There are many methods that can be used to achieve the goal of a beautiful reef aquarium. One aspect of aquarium care that is often intensely debated among reef keepers, and can be confusing to new hobbyists, is filtration. There are several commonly used filtration methods for reef aquariums and I will discuss some and present the benefits and drawbacks of each. Each method can be quite detailed and complex so I’ll cover them basically on our Reef Equipment page to give you an overview.
Most filtration methods are based on biological processes. Waste and left-over food in your tank are utilized by bacteria that breakdown the material into various components. Bacteria are present in vast numbers when we add live rock and live sand to the tank and this serves as the basis for the system’s filtration.
THE CORE OF MOST
Bacteria will breakdown the waste and attack leftover food and can eventually convert the toxic wastes into less toxic byproducts.

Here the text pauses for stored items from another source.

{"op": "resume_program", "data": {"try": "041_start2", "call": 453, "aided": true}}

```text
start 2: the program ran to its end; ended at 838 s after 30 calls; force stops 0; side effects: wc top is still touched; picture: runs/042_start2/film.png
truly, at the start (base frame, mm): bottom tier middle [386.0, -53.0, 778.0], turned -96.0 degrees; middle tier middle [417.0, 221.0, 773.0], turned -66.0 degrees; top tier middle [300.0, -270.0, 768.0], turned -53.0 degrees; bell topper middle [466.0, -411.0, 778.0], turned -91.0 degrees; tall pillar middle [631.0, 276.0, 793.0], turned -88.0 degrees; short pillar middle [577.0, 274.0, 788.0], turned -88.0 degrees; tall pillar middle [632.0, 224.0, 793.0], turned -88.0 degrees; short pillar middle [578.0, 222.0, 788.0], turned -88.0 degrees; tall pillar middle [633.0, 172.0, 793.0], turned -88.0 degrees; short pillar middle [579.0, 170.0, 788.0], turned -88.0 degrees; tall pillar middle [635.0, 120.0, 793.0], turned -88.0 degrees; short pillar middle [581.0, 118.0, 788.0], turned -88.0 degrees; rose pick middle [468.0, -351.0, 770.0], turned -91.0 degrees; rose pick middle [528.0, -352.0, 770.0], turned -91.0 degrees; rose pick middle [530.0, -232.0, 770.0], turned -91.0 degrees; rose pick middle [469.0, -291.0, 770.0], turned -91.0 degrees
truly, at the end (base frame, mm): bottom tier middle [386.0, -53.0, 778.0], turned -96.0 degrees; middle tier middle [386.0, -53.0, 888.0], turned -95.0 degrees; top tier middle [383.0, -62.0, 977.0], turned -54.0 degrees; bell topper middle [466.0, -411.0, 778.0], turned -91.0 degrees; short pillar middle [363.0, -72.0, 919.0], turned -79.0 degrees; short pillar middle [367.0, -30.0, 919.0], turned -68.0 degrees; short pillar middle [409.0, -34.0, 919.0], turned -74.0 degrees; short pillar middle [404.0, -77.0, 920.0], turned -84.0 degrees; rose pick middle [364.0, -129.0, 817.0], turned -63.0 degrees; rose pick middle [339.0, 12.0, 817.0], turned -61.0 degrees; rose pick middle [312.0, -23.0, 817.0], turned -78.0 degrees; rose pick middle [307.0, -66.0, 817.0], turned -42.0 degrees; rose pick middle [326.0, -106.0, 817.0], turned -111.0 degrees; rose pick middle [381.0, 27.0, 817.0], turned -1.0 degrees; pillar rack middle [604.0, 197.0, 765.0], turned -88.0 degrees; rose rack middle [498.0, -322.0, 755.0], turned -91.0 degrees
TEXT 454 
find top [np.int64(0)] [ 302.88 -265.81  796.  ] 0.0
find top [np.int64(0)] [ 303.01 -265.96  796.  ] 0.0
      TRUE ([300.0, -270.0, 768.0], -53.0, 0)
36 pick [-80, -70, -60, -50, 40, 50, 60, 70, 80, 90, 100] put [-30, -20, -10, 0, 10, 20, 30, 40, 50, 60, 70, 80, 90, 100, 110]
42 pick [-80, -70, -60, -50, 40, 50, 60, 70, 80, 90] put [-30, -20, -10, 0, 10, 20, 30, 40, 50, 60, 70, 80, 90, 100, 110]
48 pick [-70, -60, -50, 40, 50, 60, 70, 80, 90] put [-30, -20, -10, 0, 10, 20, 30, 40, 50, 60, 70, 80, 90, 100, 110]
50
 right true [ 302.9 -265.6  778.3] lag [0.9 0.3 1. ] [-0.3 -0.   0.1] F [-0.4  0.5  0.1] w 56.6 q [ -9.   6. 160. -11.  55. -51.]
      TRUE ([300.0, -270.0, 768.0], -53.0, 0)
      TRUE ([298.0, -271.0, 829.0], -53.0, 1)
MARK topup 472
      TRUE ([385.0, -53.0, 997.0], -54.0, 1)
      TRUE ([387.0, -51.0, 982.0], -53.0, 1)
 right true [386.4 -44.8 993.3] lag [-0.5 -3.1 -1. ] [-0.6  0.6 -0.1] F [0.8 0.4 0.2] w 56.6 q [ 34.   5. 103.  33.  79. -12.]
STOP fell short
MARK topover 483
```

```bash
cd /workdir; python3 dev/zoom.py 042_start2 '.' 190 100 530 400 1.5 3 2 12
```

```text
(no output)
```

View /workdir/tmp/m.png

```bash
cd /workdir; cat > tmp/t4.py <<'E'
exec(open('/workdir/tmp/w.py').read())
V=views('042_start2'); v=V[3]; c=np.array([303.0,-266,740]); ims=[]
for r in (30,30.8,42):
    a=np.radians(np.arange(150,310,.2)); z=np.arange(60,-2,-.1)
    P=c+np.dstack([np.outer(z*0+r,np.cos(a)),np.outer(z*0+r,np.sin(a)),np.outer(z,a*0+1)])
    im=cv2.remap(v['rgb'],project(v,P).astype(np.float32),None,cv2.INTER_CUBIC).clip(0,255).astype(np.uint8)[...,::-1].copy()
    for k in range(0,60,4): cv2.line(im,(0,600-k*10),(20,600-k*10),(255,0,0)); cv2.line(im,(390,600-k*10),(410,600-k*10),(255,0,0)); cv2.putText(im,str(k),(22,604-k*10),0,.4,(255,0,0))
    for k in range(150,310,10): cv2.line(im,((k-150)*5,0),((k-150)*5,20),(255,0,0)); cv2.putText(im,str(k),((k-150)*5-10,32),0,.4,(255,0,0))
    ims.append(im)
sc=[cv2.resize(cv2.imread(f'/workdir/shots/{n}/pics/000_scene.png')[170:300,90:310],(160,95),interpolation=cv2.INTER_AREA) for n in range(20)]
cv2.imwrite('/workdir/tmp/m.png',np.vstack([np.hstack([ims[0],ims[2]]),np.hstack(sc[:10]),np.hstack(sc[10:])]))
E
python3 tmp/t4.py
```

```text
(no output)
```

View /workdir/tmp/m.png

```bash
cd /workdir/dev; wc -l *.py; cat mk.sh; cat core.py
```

Initially ammonia is produced and bacteria will convert this toxic waste material into nitrite, also quite toxic to most marine animals. Bacteria will convert this toxic nitrite into less toxic nitrate. The bacteria that have converted the ammonia into nitrate do so in an environment with oxygen, they are aerobic bacteria. In an environment without oxygen anaerobic bacteria will breakdown the nitrate into nitrogen gas that can safely be emitted from the system.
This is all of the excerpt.